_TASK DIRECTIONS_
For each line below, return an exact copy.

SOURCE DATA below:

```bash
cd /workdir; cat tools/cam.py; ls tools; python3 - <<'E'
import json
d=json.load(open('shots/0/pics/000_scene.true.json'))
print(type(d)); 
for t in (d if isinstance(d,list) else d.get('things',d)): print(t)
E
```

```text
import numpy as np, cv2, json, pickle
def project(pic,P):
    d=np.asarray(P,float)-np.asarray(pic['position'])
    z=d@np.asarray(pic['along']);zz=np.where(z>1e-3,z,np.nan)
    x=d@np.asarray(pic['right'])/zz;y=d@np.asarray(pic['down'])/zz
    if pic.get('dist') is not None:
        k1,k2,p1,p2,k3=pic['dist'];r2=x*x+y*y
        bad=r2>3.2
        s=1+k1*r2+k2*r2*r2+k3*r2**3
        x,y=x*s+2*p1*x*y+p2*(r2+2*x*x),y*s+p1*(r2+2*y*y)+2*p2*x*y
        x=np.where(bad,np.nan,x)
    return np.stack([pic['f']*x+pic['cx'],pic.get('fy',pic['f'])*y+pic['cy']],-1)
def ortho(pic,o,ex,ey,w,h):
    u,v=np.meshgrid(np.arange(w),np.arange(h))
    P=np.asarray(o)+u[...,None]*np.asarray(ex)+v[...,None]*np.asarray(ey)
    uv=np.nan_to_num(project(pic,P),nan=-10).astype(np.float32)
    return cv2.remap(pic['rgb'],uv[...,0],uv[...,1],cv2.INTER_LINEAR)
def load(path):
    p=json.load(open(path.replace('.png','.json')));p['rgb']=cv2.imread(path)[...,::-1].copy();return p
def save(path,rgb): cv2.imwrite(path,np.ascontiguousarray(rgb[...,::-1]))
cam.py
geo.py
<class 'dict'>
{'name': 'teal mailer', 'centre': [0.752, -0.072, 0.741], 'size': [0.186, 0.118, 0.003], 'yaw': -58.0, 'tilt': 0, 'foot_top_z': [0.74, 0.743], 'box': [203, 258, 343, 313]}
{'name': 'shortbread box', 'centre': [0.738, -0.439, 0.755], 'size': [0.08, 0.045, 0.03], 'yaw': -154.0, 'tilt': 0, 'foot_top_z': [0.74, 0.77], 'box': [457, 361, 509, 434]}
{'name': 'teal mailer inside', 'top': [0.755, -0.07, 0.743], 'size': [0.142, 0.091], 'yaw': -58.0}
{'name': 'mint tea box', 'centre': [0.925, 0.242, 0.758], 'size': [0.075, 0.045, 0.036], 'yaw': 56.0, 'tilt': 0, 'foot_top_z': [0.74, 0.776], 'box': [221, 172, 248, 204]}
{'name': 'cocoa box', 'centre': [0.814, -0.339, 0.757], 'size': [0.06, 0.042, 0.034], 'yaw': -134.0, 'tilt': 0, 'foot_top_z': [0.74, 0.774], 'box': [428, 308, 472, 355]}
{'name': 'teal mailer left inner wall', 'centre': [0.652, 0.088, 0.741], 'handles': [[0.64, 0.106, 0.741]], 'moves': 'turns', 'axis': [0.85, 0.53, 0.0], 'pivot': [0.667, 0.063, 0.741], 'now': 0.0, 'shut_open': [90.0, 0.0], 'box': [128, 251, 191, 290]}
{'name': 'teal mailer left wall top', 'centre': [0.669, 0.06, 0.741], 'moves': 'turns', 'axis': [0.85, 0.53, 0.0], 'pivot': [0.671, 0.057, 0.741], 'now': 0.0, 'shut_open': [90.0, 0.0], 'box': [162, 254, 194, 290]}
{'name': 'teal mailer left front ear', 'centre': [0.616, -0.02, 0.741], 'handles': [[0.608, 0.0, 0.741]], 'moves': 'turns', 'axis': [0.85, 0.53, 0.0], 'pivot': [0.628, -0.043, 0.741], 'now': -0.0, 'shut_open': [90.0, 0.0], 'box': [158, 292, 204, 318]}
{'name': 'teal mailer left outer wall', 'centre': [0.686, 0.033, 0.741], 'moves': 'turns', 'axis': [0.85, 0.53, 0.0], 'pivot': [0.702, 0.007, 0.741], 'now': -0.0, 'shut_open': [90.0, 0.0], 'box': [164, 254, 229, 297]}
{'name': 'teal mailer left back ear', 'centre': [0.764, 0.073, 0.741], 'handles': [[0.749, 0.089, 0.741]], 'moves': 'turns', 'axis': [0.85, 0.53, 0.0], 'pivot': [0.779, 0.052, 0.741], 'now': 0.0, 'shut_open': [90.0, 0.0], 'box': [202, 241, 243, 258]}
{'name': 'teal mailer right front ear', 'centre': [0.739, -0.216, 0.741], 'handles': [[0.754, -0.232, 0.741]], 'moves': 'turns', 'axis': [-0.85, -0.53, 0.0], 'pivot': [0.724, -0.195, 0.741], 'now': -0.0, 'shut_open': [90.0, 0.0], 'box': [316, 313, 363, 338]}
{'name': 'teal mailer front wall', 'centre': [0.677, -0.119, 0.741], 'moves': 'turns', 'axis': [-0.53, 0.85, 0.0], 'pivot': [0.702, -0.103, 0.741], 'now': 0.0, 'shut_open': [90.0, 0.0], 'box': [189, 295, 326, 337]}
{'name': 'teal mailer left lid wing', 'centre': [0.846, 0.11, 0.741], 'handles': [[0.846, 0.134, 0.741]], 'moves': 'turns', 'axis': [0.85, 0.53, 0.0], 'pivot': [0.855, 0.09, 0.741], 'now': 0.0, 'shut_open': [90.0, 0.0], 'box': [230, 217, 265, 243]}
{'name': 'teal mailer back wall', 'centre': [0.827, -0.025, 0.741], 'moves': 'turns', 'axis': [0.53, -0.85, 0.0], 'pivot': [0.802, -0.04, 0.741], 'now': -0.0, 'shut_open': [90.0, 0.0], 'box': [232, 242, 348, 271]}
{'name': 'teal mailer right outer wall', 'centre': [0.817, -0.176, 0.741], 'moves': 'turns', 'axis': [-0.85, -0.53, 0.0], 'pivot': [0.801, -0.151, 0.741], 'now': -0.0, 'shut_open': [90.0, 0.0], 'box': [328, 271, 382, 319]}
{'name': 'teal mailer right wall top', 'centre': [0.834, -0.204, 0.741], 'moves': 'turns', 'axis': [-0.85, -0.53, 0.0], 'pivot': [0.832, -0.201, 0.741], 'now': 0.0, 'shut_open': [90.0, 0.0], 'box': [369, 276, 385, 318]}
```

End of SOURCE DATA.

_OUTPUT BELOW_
```bash
cd /workdir; cat tools/cam.py; ls tools; python3 - <<'E'
import json
d=json.load(open('shots/0/pics/000_scene.true.json'))
print(type(d)); 
for t in (d if isinstance(d,list) else d.get('things',d)): print(t)
E
```

```text
import numpy as np, cv2, json, pickle
def project(pic,P):
    d=np.asarray(P,float)-np.asarray(pic['position'])
    z=d@np.asarray(pic['along']);zz=np.where(z>1e-3,z,np.nan)
    x=d@np.asarray(pic['right'])/zz;y=d@np.asarray(pic['down'])/zz
    if pic.get('dist') is not None:
        k1,k2,p1,p2,k3=pic['dist'];r2=x*x+y*y
        bad=r2>3.2
        s=1+k1*r2+k2*r2*r2+k3*r2**3
        x,y=x*s+2*p1*x*y+p2*(r2+2*x*x),y*s+p1*(r2+2*y*y)+2*p2*x*y
        x=np.where(bad,np.nan,x)
    return np.stack([pic['f']*x+pic['cx'],pic.get('fy',pic['f'])*y+pic['cy']],-1)
def ortho(pic,o,ex,ey,w,h):
    u,v=np.meshgrid(np.arange(w),np.arange(h))
    P=np.asarray(o)+u[...,None]*np.asarray(ex)+v[...,None]*np.asarray(ey)
    uv=np.nan_to_num(project(pic,P),nan=-10).astype(np.float32)
    return cv2.remap(pic['rgb'],uv[...,0],uv[...,1],cv2.INTER_LINEAR)
def load(path):
    p=json.load(open(path.replace('.png','.json')));p['rgb']=cv2.imread(path)[...,::-1].copy();return p
def save(path,rgb): cv2.imwrite(path,np.ascontiguousarray(rgb[...,::-1]))
cam.py
geo.py
<class 'dict'>
{'name': 'teal mailer', 'centre': [0.752, -0.072, 0.741], 'size': [0.186, 0.118, 0.003], 'yaw': -58.0, 'tilt': 0, 'foot_top_z': [0.74, 0.743], 'box': [203, 258, 343, 313]}
{'name': 'shortbread box', 'centre': [0.738, -0.439, 0.755], 'size': [0.08, 0.045, 0.03], 'yaw': -154.0, 'tilt': 0, 'foot_top_z': [0.74, 0.77], 'box': [457, 361, 509, 434]}
{'name': 'teal mailer inside', 'top': [0.755, -0.07, 0.743], 'size': [0.142, 0.091], 'yaw': -58.0}
{'name': 'mint tea box', 'centre': [0.925, 0.242, 0.758], 'size': [0.075, 0.045, 0.036], 'yaw': 56.0, 'tilt': 0, 'foot_top_z': [0.74, 0.776], 'box': [221, 172, 248, 204]}
{'name': 'cocoa box', 'centre': [0.814, -0.339, 0.757], 'size': [0.06, 0.042, 0.034], 'yaw': -134.0, 'tilt': 0, 'foot_top_z': [0.74, 0.774], 'box': [428, 308, 472, 355]}
{'name': 'teal mailer left inner wall', 'centre': [0.652, 0.088, 0.741], 'handles': [[0.64, 0.106, 0.741]], 'moves': 'turns', 'axis': [0.85, 0.53, 0.0], 'pivot': [0.667, 0.063, 0.741], 'now': 0.0, 'shut_open': [90.0, 0.0], 'box': [128, 251, 191, 290]}
{'name': 'teal mailer left wall top', 'centre': [0.669, 0.06, 0.741], 'moves': 'turns', 'axis': [0.85, 0.53, 0.0], 'pivot': [0.671, 0.057, 0.741], 'now': 0.0, 'shut_open': [90.0, 0.0], 'box': [162, 254, 194, 290]}
{'name': 'teal mailer left front ear', 'centre': [0.616, -0.02, 0.741], 'handles': [[0.608, 0.0, 0.741]], 'moves': 'turns', 'axis': [0.85, 0.53, 0.0], 'pivot': [0.628, -0.043, 0.741], 'now': -0.0, 'shut_open': [90.0, 0.0], 'box': [158, 292, 204, 318]}
{'name': 'teal mailer left outer wall', 'centre': [0.686, 0.033, 0.741], 'moves': 'turns', 'axis': [0.85, 0.53, 0.0], 'pivot': [0.702, 0.007, 0.741], 'now': -0.0, 'shut_open': [90.0, 0.0], 'box': [164, 254, 229, 297]}
{'name': 'teal mailer left back ear', 'centre': [0.764, 0.073, 0.741], 'handles': [[0.749, 0.089, 0.741]], 'moves': 'turns', 'axis': [0.85, 0.53, 0.0], 'pivot': [0.779, 0.052, 0.741], 'now': 0.0, 'shut_open': [90.0, 0.0], 'box': [202, 241, 243, 258]}
{'name': 'teal mailer right front ear', 'centre': [0.739, -0.216, 0.741], 'handles': [[0.754, -0.232, 0.741]], 'moves': 'turns', 'axis': [-0.85, -0.53, 0.0], 'pivot': [0.724, -0.195, 0.741], 'now': -0.0, 'shut_open': [90.0, 0.0], 'box': [316, 313, 363, 338]}
{'name': 'teal mailer front wall', 'centre': [0.677, -0.119, 0.741], 'moves': 'turns', 'axis': [-0.53, 0.85, 0.0], 'pivot': [0.702, -0.103, 0.741], 'now': 0.0, 'shut_open': [90.0, 0.0], 'box': [189, 295, 326, 337]}
{'name': 'teal mailer left lid wing', 'centre': [0.846, 0.11, 0.741], 'handles': [[0.846, 0.134, 0.741]], 'moves': 'turns', 'axis': [0.85, 0.53, 0.0], 'pivot': [0.855, 0.09, 0.741], 'now': 0.0, 'shut_open': [90.0, 0.0], 'box': [230, 217, 265, 243]}
{'name': 'teal mailer back wall', 'centre': [0.827, -0.025, 0.741], 'moves': 'turns', 'axis': [0.53, -0.85, 0.0], 'pivot': [0.802, -0.04, 0.741], 'now': -0.0, 'shut_open': [90.0, 0.0], 'box': [232, 242, 348, 271]}
{'name': 'teal mailer right outer wall', 'centre': [0.817, -0.176, 0.741], 'moves': 'turns', 'axis': [-0.85, -0.53, 0.0], 'pivot': [0.801, -0.151, 0.741], 'now': -0.0, 'shut_open': [90.0, 0.0], 'box': [328, 271, 382, 319]}
{'name': 'teal mailer right wall top', 'centre': [0.834, -0.204, 0.741], 'moves': 'turns', 'axis': [-0.85, -0.53, 0.0], 'pivot': [0.832, -0.201, 0.741], 'now': 0.0, 'shut_open': [90.0, 0.0], 'box': [369, 276, 385, 318]}
```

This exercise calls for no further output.